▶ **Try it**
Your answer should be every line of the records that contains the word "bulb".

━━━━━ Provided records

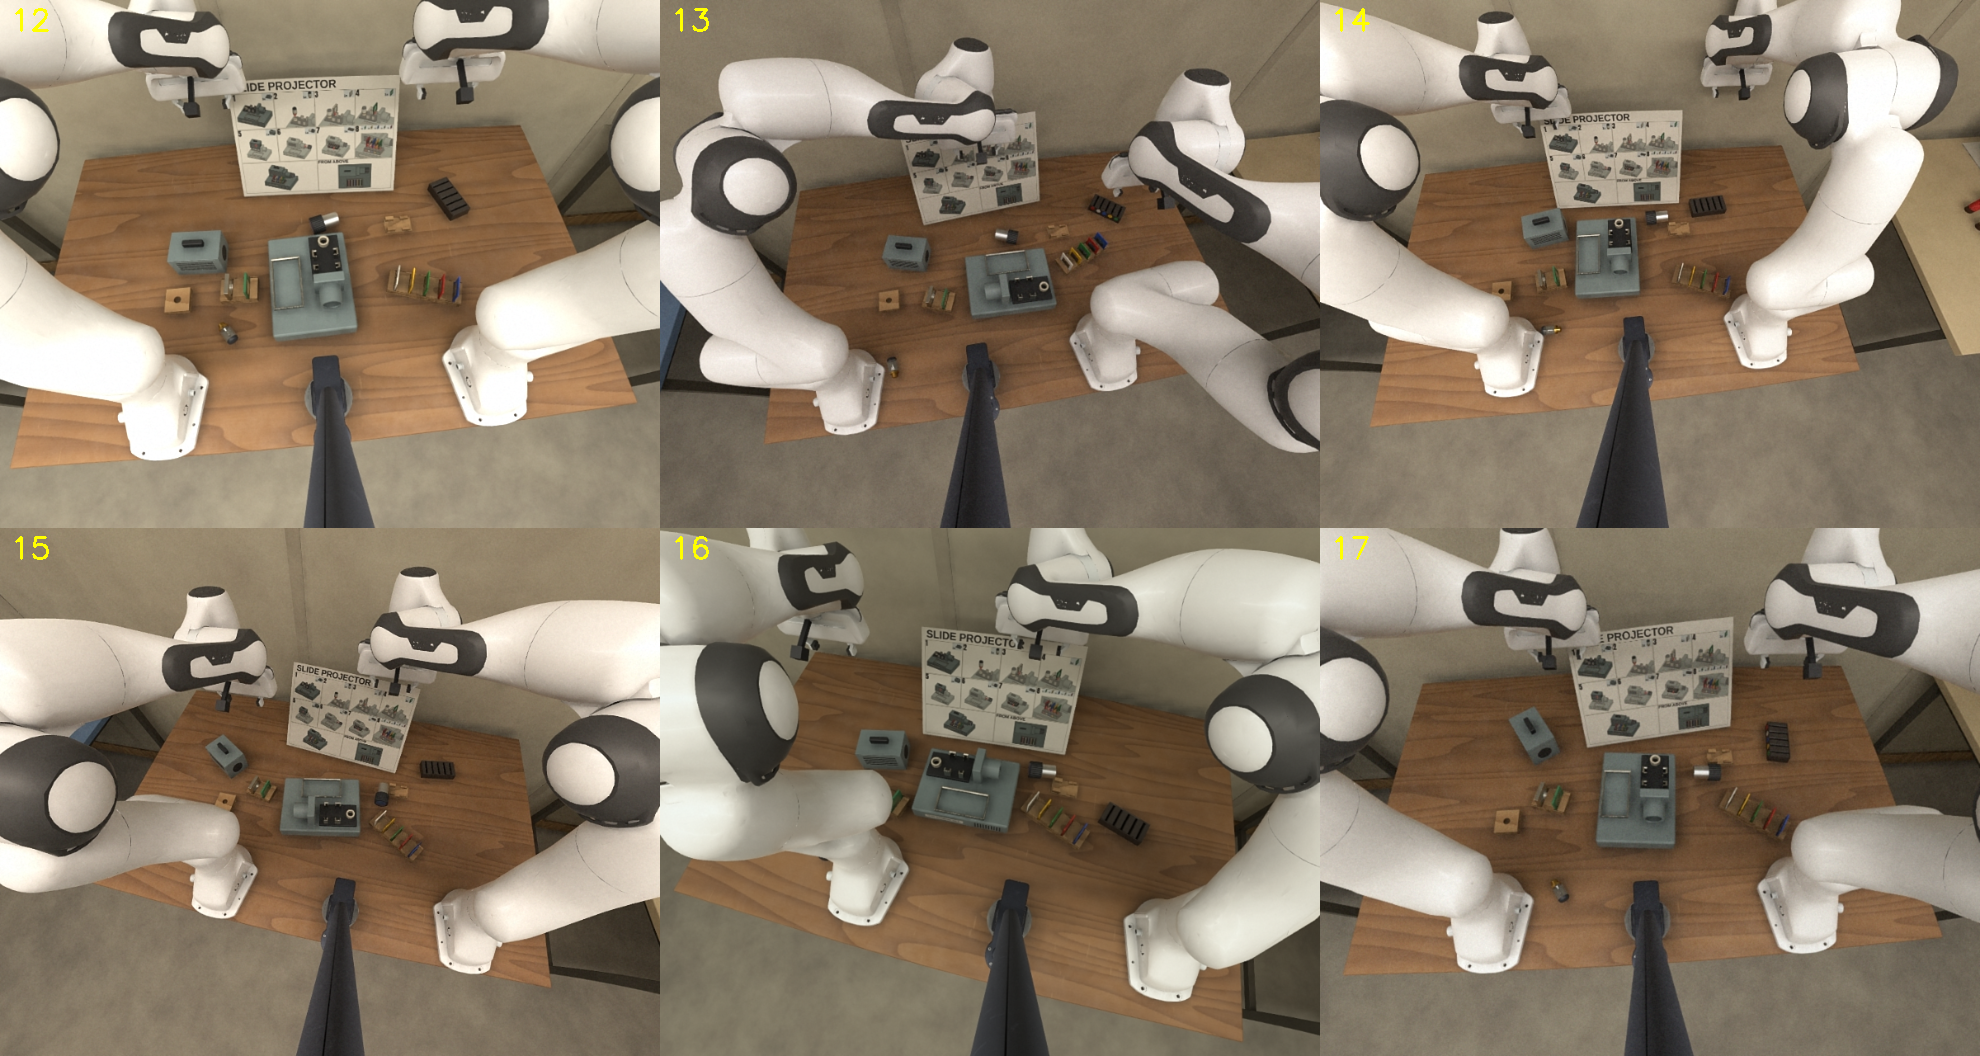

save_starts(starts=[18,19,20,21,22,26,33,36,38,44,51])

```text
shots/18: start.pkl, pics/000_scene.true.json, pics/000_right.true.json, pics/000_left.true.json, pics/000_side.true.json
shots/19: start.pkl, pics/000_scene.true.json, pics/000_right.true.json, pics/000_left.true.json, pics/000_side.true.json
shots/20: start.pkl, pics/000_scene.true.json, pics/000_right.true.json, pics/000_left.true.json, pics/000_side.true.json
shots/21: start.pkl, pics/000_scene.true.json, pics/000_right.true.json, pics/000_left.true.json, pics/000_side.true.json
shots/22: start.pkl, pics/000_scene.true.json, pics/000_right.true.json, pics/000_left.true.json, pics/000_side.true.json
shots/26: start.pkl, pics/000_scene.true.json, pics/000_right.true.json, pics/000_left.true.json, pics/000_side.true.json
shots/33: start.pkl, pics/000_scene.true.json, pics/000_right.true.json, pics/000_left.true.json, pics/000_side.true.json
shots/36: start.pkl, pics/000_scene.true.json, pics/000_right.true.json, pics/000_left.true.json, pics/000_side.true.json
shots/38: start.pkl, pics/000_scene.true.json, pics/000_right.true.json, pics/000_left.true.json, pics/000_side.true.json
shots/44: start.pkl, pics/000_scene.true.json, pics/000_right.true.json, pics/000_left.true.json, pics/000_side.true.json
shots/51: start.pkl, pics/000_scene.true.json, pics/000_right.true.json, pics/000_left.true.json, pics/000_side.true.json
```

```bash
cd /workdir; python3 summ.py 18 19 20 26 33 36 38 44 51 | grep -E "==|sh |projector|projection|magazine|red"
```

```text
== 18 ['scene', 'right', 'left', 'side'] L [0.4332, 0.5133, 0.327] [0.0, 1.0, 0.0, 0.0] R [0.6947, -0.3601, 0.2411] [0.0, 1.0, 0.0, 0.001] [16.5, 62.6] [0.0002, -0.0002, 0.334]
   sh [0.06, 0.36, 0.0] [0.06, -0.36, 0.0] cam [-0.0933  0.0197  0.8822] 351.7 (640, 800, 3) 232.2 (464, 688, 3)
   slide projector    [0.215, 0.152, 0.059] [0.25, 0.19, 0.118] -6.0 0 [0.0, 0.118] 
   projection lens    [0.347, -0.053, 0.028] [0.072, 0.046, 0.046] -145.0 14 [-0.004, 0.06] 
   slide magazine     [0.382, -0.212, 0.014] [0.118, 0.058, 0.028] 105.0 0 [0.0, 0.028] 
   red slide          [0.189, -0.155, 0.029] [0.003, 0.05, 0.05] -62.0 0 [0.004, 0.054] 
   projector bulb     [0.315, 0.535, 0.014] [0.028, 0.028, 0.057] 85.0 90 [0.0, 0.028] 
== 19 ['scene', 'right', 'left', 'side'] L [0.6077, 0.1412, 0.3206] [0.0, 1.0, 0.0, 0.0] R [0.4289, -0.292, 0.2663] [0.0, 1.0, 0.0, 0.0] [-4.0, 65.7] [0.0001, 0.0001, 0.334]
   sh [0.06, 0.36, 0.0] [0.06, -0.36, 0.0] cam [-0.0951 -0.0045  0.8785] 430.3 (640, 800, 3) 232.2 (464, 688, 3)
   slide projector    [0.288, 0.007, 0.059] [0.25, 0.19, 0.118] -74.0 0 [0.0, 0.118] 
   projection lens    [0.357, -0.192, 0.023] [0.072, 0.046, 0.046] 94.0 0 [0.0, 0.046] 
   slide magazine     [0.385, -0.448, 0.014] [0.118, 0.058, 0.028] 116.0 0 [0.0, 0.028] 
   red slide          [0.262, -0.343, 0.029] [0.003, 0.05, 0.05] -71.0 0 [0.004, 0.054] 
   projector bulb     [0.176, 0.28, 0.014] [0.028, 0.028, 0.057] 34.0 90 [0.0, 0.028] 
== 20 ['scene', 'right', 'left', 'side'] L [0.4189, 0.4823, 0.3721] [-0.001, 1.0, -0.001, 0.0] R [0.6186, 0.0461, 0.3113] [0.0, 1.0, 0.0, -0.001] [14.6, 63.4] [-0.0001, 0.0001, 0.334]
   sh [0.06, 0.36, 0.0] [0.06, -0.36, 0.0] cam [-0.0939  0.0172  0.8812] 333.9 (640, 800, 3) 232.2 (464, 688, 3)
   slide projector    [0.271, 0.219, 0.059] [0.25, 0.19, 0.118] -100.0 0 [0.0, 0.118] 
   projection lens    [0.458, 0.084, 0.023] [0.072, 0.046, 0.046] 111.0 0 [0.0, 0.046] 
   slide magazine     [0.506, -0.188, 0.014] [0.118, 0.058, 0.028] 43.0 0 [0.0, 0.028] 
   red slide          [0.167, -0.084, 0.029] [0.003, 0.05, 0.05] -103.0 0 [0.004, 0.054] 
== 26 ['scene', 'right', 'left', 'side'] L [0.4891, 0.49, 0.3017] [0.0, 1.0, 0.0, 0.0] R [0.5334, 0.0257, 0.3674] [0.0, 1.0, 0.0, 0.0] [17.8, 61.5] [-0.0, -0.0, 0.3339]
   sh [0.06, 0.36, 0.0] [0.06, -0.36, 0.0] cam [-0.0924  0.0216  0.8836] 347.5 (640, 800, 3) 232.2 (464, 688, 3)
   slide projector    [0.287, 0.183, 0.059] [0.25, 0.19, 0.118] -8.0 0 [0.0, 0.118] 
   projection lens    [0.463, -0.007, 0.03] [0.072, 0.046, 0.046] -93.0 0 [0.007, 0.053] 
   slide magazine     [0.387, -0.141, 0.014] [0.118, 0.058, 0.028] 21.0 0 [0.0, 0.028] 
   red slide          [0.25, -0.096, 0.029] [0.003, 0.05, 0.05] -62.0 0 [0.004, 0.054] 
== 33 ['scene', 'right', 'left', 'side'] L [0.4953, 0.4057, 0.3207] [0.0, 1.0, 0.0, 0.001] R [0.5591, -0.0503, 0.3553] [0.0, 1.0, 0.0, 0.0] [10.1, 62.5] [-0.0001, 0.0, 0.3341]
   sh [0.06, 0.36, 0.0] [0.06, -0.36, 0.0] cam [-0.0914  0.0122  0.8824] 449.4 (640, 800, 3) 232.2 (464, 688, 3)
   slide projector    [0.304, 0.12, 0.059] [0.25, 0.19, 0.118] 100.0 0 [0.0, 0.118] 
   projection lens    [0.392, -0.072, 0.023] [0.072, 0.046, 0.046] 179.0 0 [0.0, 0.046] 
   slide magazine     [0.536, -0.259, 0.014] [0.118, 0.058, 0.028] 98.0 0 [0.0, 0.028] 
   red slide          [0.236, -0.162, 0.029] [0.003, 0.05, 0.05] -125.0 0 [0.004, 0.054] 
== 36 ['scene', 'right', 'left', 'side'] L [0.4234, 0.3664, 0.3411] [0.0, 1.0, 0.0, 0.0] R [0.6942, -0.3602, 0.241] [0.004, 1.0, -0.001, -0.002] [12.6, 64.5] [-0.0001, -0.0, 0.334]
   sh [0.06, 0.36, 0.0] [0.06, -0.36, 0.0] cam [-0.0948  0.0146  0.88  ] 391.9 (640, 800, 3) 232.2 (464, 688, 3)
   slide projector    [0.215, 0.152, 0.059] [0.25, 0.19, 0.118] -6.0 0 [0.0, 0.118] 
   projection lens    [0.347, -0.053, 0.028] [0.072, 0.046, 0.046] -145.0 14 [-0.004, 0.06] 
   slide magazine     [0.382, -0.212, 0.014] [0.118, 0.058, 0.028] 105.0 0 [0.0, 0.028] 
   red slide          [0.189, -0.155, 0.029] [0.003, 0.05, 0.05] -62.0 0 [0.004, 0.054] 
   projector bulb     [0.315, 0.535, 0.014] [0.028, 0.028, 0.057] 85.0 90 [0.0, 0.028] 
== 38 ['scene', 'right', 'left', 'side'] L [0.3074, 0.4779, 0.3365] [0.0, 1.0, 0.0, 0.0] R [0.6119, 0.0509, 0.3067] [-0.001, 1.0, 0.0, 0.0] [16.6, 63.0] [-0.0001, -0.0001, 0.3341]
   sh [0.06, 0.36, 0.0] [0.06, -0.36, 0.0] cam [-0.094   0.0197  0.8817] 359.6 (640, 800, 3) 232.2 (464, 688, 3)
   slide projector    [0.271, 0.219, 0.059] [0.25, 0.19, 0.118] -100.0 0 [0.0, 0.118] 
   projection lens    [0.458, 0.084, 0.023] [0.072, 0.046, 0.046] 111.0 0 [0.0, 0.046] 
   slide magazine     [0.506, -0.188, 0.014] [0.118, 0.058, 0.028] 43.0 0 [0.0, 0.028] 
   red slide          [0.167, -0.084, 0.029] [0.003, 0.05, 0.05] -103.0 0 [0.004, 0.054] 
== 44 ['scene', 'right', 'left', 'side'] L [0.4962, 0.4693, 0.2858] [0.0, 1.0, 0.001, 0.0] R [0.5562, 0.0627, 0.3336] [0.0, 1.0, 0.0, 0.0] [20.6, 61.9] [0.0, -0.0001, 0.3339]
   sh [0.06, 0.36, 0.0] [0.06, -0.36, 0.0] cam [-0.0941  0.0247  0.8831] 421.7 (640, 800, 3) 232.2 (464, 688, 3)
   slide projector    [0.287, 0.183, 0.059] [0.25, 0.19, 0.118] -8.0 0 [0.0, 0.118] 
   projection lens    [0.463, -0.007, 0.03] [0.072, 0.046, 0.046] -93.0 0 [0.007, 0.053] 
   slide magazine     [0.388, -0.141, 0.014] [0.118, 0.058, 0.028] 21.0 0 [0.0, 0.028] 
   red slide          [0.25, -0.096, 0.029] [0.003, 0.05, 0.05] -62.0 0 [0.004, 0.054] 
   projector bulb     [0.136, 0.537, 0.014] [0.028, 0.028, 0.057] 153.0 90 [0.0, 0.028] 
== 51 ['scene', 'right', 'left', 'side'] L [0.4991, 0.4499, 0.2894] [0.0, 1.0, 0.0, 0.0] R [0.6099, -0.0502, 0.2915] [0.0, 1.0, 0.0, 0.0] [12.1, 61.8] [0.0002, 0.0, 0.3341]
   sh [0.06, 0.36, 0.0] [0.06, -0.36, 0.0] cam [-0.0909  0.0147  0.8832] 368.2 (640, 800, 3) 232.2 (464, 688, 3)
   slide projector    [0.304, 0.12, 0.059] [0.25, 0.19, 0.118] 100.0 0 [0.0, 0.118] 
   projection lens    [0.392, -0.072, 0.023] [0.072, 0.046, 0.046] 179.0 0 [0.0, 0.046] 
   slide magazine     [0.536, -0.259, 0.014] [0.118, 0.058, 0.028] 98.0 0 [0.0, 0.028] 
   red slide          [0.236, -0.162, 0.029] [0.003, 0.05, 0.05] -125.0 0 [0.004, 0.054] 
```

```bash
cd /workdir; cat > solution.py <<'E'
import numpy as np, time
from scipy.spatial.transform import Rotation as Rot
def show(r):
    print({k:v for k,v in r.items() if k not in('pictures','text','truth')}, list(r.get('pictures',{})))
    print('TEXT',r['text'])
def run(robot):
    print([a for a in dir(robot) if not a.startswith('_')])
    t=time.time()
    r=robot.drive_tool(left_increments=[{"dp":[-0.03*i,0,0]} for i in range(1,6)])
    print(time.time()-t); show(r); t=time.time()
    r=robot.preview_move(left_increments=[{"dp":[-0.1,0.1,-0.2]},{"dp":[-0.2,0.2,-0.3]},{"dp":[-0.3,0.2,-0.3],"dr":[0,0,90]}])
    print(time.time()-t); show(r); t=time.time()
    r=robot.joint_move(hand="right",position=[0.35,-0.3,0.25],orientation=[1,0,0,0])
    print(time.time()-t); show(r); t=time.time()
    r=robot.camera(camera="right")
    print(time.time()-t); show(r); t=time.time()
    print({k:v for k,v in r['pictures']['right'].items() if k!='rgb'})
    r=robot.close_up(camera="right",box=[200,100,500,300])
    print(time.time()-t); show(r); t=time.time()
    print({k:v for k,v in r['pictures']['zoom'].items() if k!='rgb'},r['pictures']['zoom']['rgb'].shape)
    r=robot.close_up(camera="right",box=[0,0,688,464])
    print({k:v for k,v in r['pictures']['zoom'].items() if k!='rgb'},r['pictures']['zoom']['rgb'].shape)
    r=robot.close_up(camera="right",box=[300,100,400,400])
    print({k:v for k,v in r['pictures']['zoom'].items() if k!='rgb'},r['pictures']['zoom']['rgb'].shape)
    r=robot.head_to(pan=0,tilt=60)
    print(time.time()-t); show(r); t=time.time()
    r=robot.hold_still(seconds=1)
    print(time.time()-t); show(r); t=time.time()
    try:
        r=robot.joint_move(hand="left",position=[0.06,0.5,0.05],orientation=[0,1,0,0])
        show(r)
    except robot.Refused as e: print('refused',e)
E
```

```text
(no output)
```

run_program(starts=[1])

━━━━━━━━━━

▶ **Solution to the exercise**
   projector bulb     [0.315, 0.535, 0.014] [0.028, 0.028, 0.057] 85.0 90 [0.0, 0.028] 
   projector bulb     [0.176, 0.28, 0.014] [0.028, 0.028, 0.057] 34.0 90 [0.0, 0.028] 
   projector bulb     [0.315, 0.535, 0.014] [0.028, 0.028, 0.057] 85.0 90 [0.0, 0.028] 
   projector bulb     [0.136, 0.537, 0.014] [0.028, 0.028, 0.057] 153.0 90 [0.0, 0.028] 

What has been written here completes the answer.